Ina sebagai pelaku UMKM, menilai pemerintah cukup hadir memberikan bantuan untuk mendorong UMKM memanfaatkan teknologi digital. “Banyak kelas-kelas belajar digital yang difasilitasi untuk UMKM. Harapannya, karena teknologi digital suatu keniscayaan, sebaiknya kelas-kelas untuk melatih dari tingkat dasar hingga mahir memanfaatkan teknologi terus berkembang,” harapnya.
Untuk mendorong UMKM memanfaatkan teknologi digital, menurut Ina, kalangan perbankan bisa turun tangan. Pihak perbankan menurut Ina, juga bisa mengajak pelaku usaha memanfaatkan pembayaran nontunai, yang bisa dipakai saat transaksi.
Salah satu bank nasional, Bank Rakyat Indonesia (BRI) menilai sektor UMKM dan ultramikro khususnya, memainkan peran penting dalam menggerakkan ekonomi. Direktur Bisnis Mikro BRI, Supari, mengatakan, BRI menjadi salah satu bank yang menggarap sektor ini secara konsisten dan kuat.
“Kontribusi sektor ultra mikro terhadap kinerja BRI secara keseluruhan pun signifikan. BRI pun memadukan digitalisasi dengan sektor ultra mikro sehingga menjadi lebih berdaya dan tangguh,” kata Supari dalam wawancara dengan Republika beberapa waktu lalu.
BRI menurut Supari berupaya memaksimalkan digitalisasi UMKM. Inovasi yang terbaru, BRI memiliki aplikasi Pasar Rakyat Indonesia (PARI). Selayaknya marketplace lain, PARI berfungsi menjadi tempat jual-beli komoditas secara daring.
“Banyak komoditas diperjualbelikan pada aplikasi PARI terutama pertanian dan peternakan. Mulai dari beras, jagung, aneka sayur, telur, hingga pakan ternak. Adapun aplikasi ini khusus diperuntukkan nasabah BRI,” tuturnya.
Dengan aplikasi ini mereka terbantu dalam memasarkan dan mengembangkan usahanya. PARI juga memberi kemudahan berupa dana talangan bila mereka kekurangan modal. Dana talangan ini menurutnya tidak ada bunga dan jaminan.
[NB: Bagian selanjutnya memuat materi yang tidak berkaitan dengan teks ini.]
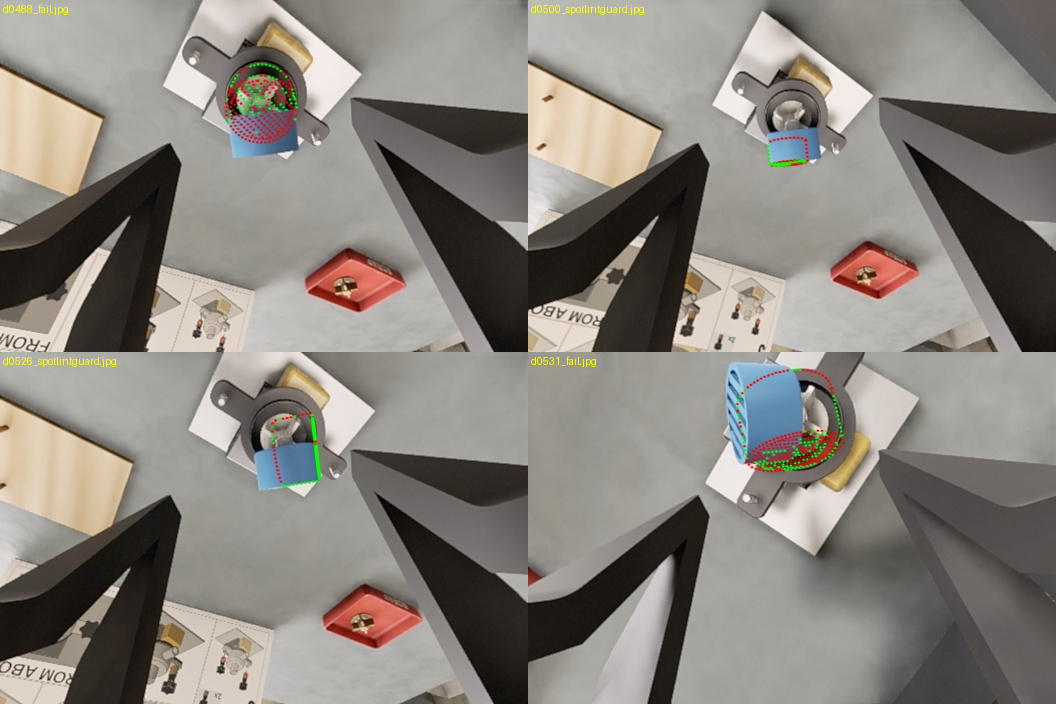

BRI, jelas Supari, mengambil upaya untuk mengentaskan kelompok usaha segmen ultramikro dari permasalahan tersebut. Adapun langkah membebaskan saja sudah menjadi nilai penting dalam proses membangun ketangguhan UMKM.
Terbukanya akses pembiayaan bagi usaha ‘si kecil’ ultramikro menurutnya akan memberikan fleksibilitas dan daya adaptasi yang baik bagi pengembangan usaha. Di samping itu, mendekatkan jangkauan inklusi keuangan pada kelompok ini dapat membuka ruang tumbuh usaha menjadi lebih luas sehingga saving capacity pun ikut meningkat.
“Target kita, pelaku usaha ultramikro naik kelas, ekonomi Indonesia dapat terakselerasi dengan optimal. Hal ini sejalan dengan potensi sektor ultramikro tersebut dalam lanskap UMKM di Indonesia,” tegas Supari.
Menurut Mia, sebagai pelaku usaha, apa yang dilakukan pemerintah untuk mendorong para pelaku UMKM menggunakan teknologi digital untuk mendukung pengembangan bisnis sudah bagus.
“Yang dilakukan pemerintah sudah signifikan, tinggal sekarang bagaimana memperluas jaringan. Pemerintah perlu terus melakukan blusukan masuk ke dalam para pelaku UMKM yang memang sebagian besar itu adalah ibu-ibu yang sederhana yang mungkin masih gagap untuk menggunakan teknologi digital ini. Tetapi kalau mereka dilatih insya Allah bisa, karena memang digital platform ini sangat membantu pengembangan UMKM,” tegasnya.